O artigo que está para sair é de Niko Prantzos, do Instituto de Astrofísica de Paris. Ele mostra que não devemos ser tão pessimistas. Os fatores mais relevantes (até o momento, pois as coisas podem mudar conforme os estudos vão avançando) são a composição química da galáxia (que muda com o tempo), a posição dentro da galáxia (que também muda com o tempo), a probabilidade de explosões de supernovas e raios gama (que varia com a posição e o tempo) e a probabilidade de formação de planetas terrestres em sistemas que tenham gigantes do tipo “Hot Jupiters”. No caso das explosões, basta uma supernova explodindo a menos de 25 mil anos-luz para que a camada de ozônio seja destruída e a vida na Terra fique exposta aos raios ultravioleta do Sol – com um potencial de destruição altíssimo.
Uma explosão dessas ocorre, em média, a cada 1,5 bilhão de anos. No caso dos sistemas planetários que tenham “Hot Jupiters”, é preciso lembrar que eles se desgarram e migram para o interior do sistema, arrastando todo o tipo de material no caminho. Em um post antigo eu comentei um estudo que mostra que mesmo em sistemas que contenham planetas gigantes deste tipo é possível que alguns poucos planetas terrestres sejam formados.

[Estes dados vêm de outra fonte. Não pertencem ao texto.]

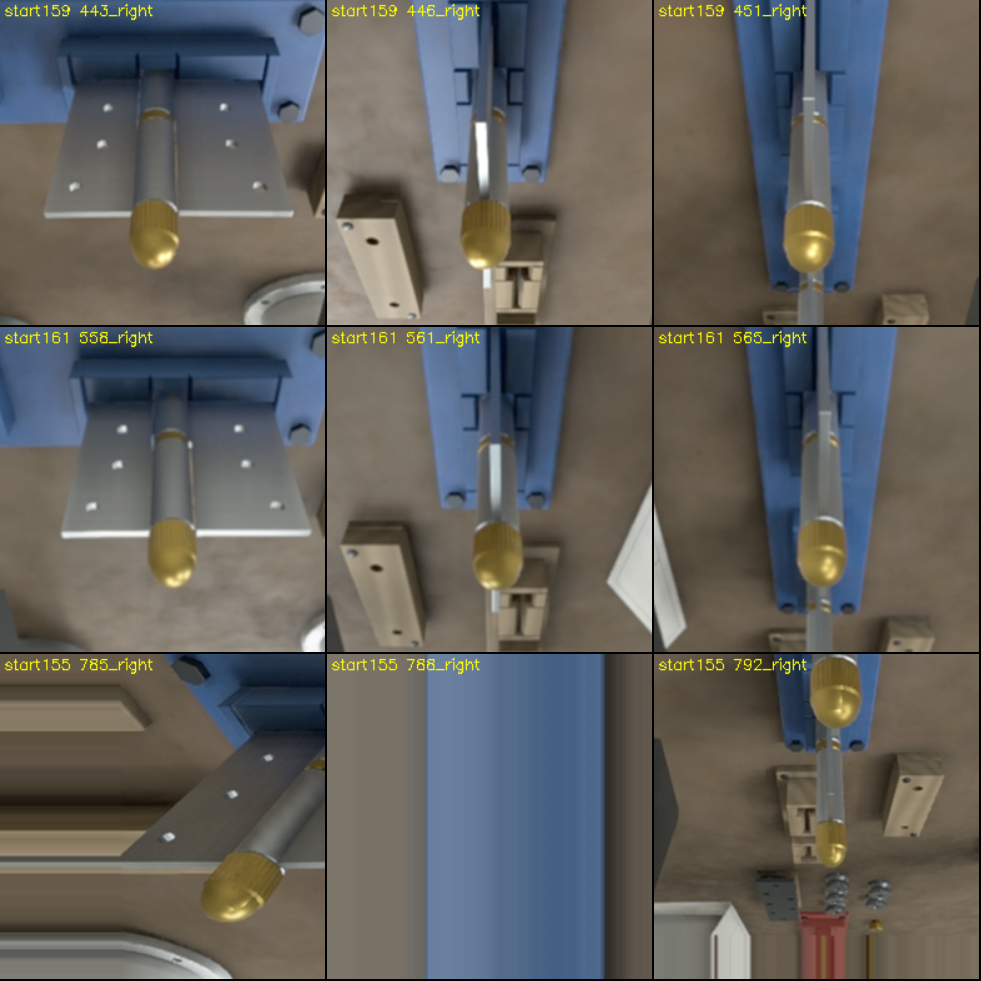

Os resultados do artigo de Prantzos mostram que, após combinarmos todos esses fatores, um anel de uns 32 mil anos-luz a partir do centro da nossa galáxia pode ser considerado como uma zona de habitabilidade inicial. Conforme a galáxia vai evoluindo, esse anel vai se alargando até englobar quase toda a Via Láctea. Mostra ainda que, após alguns bilhões de anos, a região mais interna da Via Láctea combina mais fatores favoráveis do que desfavoráveis para hospedar vida, porque a taxa de explosões mortíferas já caiu muito.
Esses resultados são bastante animadores, pois em princípio eles colocam toda a galáxia como uma zona de habitabilidade e também requalificam as regiões mais interiores da Via Láctea como mais promissoras do que antes. Como esta é a região mais povoada de estrelas da galáxia, a probabilidade de encontrarmos algo interessante por lá é bem maior.
E a diversão só está começando, com o lançamento do Corot e os planejados Kepler e Gaia para os próximos anos!